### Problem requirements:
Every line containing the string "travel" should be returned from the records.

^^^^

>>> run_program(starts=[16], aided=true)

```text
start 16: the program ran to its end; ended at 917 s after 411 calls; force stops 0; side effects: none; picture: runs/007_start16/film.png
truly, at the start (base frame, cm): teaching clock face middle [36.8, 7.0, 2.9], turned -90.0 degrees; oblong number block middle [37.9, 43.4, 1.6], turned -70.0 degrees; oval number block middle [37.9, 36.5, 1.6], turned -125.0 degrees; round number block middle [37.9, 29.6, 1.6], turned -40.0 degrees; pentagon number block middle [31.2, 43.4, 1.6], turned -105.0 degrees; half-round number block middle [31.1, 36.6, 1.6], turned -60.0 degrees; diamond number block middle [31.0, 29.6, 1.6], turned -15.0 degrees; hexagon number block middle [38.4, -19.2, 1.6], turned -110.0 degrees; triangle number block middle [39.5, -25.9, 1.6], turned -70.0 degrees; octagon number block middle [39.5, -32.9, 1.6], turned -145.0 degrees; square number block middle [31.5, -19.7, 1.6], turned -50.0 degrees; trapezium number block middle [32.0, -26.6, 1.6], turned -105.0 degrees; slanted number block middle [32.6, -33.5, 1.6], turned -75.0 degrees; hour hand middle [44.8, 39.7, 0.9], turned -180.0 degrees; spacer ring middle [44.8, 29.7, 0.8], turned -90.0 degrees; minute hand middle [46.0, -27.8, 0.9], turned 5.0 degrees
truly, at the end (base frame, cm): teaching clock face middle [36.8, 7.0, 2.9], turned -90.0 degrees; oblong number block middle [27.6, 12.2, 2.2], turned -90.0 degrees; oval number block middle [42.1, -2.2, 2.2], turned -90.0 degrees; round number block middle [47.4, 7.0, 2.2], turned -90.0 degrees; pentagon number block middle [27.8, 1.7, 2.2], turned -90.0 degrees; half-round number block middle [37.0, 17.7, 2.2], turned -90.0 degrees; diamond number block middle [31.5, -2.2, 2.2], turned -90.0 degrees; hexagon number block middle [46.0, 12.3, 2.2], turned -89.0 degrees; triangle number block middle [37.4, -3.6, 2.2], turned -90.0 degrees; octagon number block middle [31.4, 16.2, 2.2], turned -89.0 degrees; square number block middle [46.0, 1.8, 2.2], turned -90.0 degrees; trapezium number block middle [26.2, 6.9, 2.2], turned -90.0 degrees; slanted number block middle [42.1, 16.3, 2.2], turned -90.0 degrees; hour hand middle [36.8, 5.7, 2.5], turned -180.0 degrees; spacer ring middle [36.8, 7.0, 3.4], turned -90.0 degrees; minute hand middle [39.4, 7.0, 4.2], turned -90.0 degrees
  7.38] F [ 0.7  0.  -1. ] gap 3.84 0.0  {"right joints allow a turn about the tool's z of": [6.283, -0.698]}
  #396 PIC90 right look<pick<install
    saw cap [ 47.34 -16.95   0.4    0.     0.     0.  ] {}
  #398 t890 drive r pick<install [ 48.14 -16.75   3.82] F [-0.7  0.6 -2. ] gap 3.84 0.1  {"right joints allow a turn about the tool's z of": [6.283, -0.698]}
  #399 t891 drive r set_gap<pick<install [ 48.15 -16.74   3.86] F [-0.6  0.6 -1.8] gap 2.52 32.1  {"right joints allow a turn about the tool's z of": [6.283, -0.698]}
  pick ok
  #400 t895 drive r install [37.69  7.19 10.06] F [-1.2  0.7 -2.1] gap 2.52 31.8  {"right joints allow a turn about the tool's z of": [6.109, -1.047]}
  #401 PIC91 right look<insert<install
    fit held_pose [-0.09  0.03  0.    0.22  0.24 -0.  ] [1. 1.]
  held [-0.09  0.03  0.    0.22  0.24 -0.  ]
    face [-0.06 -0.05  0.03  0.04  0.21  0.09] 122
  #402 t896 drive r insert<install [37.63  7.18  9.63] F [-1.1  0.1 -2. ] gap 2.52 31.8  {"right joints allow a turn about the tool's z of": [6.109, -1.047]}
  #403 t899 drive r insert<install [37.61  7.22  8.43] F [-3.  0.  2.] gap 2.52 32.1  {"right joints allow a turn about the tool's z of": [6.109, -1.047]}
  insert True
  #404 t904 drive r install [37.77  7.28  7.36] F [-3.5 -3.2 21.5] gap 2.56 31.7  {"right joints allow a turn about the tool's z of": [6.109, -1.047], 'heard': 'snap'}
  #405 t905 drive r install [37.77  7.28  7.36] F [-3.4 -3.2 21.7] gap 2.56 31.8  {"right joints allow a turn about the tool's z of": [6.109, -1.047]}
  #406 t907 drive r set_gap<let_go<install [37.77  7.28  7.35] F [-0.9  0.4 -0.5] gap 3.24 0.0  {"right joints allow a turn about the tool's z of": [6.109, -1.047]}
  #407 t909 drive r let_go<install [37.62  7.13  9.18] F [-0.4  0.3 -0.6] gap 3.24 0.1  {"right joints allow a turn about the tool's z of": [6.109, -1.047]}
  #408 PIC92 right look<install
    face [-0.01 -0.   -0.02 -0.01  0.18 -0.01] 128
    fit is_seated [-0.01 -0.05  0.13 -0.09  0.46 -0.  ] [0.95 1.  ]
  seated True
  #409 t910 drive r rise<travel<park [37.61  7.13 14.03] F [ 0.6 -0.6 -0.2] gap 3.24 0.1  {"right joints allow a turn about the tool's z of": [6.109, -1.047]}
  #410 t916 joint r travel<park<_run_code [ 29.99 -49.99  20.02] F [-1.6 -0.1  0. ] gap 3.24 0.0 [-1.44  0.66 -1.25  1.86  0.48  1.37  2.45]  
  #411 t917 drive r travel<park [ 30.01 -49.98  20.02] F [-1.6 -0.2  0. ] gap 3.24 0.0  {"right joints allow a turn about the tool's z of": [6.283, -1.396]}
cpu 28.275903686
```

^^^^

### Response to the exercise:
  #409 t910 drive r rise<travel<park [37.61  7.13 14.03] F [ 0.6 -0.6 -0.2] gap 3.24 0.1  {"right joints allow a turn about the tool's z of": [6.109, -1.047]}
  #410 t916 joint r travel<park<_run_code [ 29.99 -49.99  20.02] F [-1.6 -0.1  0. ] gap 3.24 0.0 [-1.44  0.66 -1.25  1.86  0.48  1.37  2.45]  
  #411 t917 drive r travel<park [ 30.01 -49.98  20.02] F [-1.6 -0.2  0. ] gap 3.24 0.0  {"right joints allow a turn about the tool's z of": [6.283, -1.396]}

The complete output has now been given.